On top of delivering on solidarity, structural economic unbalances matter
Because of the existing economic inequalities between countries, solidarity has been promised to Southern countries on the basis of historical responsibility of the North, or on an ethical ground, or just because of a well understood self-interest (as should actually be the case on global pandemics). But promises are not delivered, which is extremely problematic. The EU and its Member States, altogether the first donor globally, are already trying to have a sound dialogue on this with vulnerable countries and African countries in particular, in order not only to promise more financial flows but also to ensure pragmatic progress towards the effective access to these flows. But this is not enough to face the main problem that is much more deeply rooted in the unequal structure of the global economic system.
What is at stake is not only the legacy of history that leads to critical unbalances in the structure of the economic system, but also inequalities in decision power in the way the system is governed both in global intergovernmental regulation systems and in private companies governance, which leads to persistent imbalances in the way power and value are allocated along global supply chains. Similar issues concern the asymmetry in financial flows, including unidirectional illicit financial flows. This leads also to unequal potentials of job markets: in such a situation, governing migration only through the control of incoming flows to Europe is largely insufficient and obviously one sided, as there is also the need to consider intra and intercontinental mobility as a factor of development and prosperity, as long as it is not only leading to a unidirectional brain drain.
Correcting asymmetries: is there a strategic rationale ?
Overall, what needs to be rebalanced is also who sets the agenda of the partnership between the continent, as well as the narrative over Africa itself, and who defines it. The economic significance of the African market is becoming a reality and not anymore just an assumption about a future potential. The growing economic power of its emerging economies is also making African countries more confident in their claim that preparing a rebalance in the economic system is not just necessary for ethical reasons of justice, but because it is going to happen anyway.

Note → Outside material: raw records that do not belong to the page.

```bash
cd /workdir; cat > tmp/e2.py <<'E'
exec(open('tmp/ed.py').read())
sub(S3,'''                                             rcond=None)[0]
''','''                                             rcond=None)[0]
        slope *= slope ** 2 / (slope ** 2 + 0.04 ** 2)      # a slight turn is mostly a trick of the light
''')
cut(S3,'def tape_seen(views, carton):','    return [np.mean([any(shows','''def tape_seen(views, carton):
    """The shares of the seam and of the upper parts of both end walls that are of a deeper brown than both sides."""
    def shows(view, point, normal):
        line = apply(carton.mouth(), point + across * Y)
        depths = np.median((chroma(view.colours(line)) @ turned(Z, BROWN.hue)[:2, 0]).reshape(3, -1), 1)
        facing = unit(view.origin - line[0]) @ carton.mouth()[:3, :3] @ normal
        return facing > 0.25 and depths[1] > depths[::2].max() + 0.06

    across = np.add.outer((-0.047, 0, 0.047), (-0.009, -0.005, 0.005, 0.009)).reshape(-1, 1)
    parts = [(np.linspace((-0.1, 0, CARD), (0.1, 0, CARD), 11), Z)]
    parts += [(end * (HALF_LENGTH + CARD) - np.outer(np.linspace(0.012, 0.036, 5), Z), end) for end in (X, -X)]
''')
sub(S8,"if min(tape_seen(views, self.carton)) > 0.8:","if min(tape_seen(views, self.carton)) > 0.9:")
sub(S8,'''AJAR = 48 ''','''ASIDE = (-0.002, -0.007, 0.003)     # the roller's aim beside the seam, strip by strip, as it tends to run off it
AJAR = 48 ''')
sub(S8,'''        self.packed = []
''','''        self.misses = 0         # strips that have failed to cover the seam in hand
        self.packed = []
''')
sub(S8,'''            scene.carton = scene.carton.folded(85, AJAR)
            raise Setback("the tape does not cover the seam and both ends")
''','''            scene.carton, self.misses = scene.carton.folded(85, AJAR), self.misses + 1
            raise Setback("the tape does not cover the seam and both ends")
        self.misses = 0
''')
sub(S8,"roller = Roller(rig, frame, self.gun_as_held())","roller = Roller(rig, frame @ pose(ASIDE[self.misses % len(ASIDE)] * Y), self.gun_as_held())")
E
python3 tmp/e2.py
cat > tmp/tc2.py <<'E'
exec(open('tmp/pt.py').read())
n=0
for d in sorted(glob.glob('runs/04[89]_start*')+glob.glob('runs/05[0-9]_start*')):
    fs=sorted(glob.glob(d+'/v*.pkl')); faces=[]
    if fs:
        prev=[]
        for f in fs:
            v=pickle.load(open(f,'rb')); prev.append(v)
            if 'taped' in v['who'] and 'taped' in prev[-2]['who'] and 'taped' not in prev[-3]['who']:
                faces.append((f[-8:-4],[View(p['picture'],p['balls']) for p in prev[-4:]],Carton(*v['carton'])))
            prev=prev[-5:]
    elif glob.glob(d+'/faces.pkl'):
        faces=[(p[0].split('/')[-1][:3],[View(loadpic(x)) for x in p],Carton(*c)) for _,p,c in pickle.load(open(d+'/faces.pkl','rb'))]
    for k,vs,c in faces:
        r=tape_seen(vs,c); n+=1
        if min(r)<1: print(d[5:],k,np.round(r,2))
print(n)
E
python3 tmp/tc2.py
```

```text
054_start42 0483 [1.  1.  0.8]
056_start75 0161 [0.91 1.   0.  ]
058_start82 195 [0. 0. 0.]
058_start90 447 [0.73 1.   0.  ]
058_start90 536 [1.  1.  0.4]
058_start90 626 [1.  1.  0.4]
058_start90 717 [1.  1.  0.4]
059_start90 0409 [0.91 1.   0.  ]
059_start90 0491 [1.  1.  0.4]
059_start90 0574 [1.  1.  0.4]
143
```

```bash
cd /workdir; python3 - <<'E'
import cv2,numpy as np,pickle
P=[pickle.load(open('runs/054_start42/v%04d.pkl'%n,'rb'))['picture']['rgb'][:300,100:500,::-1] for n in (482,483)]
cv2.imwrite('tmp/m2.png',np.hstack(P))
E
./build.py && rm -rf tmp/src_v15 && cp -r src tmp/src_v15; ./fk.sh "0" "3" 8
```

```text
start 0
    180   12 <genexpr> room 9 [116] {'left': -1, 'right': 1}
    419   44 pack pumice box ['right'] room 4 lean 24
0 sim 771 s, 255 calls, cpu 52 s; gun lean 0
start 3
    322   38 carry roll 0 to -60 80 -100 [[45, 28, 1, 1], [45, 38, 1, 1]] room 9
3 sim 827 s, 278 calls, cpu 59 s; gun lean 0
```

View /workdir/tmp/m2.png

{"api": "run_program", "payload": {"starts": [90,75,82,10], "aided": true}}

Rivalry between global powers can also be used by African countries as a way for to reaffirm their sovereignty by strategically playing the competition between these powers to access their markets. In such a context, the EU has thus not just an moral imperative but also a strategic interest to actively work on rebalancing the asymmetries between the two continents. Another option would be to compete with other global players in Africa by lowering or diluting its principles and values, for instance, on the political rights of civil society: such a race to the bottom in terms of social and environmental ambition would probably not be a winning strategy. The EU would best defend its own interests by seeking differentiation in the way it establishes the conditions of trust by genuinely and explicitly aiming at a reallocation of power and value in the supply chains and financial links that materialize the partnership between the continents.